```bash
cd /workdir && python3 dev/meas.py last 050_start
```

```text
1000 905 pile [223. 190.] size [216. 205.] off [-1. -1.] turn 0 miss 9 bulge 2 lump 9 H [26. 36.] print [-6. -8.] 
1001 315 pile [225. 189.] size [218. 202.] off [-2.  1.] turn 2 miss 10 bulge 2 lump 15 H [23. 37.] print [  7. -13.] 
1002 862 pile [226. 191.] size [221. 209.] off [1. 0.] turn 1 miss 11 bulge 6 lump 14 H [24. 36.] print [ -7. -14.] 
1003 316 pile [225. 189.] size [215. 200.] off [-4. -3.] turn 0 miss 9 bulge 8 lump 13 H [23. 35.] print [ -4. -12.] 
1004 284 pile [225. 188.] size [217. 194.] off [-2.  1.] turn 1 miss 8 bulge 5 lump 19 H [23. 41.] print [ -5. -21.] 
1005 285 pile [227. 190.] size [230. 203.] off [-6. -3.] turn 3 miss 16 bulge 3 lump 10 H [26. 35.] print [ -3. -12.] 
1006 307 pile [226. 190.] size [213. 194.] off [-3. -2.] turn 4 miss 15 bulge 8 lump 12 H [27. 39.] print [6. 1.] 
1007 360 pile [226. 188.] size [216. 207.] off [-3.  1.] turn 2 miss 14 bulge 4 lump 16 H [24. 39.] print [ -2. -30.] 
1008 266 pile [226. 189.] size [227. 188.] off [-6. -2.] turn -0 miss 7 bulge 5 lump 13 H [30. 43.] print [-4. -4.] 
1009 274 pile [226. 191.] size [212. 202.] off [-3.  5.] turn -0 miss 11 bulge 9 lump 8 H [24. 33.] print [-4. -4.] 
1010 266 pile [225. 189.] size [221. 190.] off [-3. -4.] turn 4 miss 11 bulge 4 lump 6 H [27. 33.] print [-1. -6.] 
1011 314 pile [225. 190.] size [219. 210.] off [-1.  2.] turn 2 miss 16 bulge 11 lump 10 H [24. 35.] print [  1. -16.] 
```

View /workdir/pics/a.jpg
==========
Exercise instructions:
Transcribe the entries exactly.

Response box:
```bash
cd /workdir && python3 dev/meas.py last 050_start
```

```text
1000 905 pile [223. 190.] size [216. 205.] off [-1. -1.] turn 0 miss 9 bulge 2 lump 9 H [26. 36.] print [-6. -8.] 
1001 315 pile [225. 189.] size [218. 202.] off [-2.  1.] turn 2 miss 10 bulge 2 lump 15 H [23. 37.] print [  7. -13.] 
1002 862 pile [226. 191.] size [221. 209.] off [1. 0.] turn 1 miss 11 bulge 6 lump 14 H [24. 36.] print [ -7. -14.] 
1003 316 pile [225. 189.] size [215. 200.] off [-4. -3.] turn 0 miss 9 bulge 8 lump 13 H [23. 35.] print [ -4. -12.] 
1004 284 pile [225. 188.] size [217. 194.] off [-2.  1.] turn 1 miss 8 bulge 5 lump 19 H [23. 41.] print [ -5. -21.] 
1005 285 pile [227. 190.] size [230. 203.] off [-6. -3.] turn 3 miss 16 bulge 3 lump 10 H [26. 35.] print [ -3. -12.] 
1006 307 pile [226. 190.] size [213. 194.] off [-3. -2.] turn 4 miss 15 bulge 8 lump 12 H [27. 39.] print [6. 1.] 
1007 360 pile [226. 188.] size [216. 207.] off [-3.  1.] turn 2 miss 14 bulge 4 lump 16 H [24. 39.] print [ -2. -30.] 
1008 266 pile [226. 189.] size [227. 188.] off [-6. -2.] turn -0 miss 7 bulge 5 lump 13 H [30. 43.] print [-4. -4.] 
1009 274 pile [226. 191.] size [212. 202.] off [-3.  5.] turn -0 miss 11 bulge 9 lump 8 H [24. 33.] print [-4. -4.] 
1010 266 pile [225. 189.] size [221. 190.] off [-3. -4.] turn 4 miss 11 bulge 4 lump 6 H [27. 33.] print [-1. -6.] 
1011 314 pile [225. 190.] size [219. 210.] off [-1.  2.] turn 2 miss 16 bulge 11 lump 10 H [24. 35.] print [  1. -16.] 
```

View /workdir/pics/a.jpg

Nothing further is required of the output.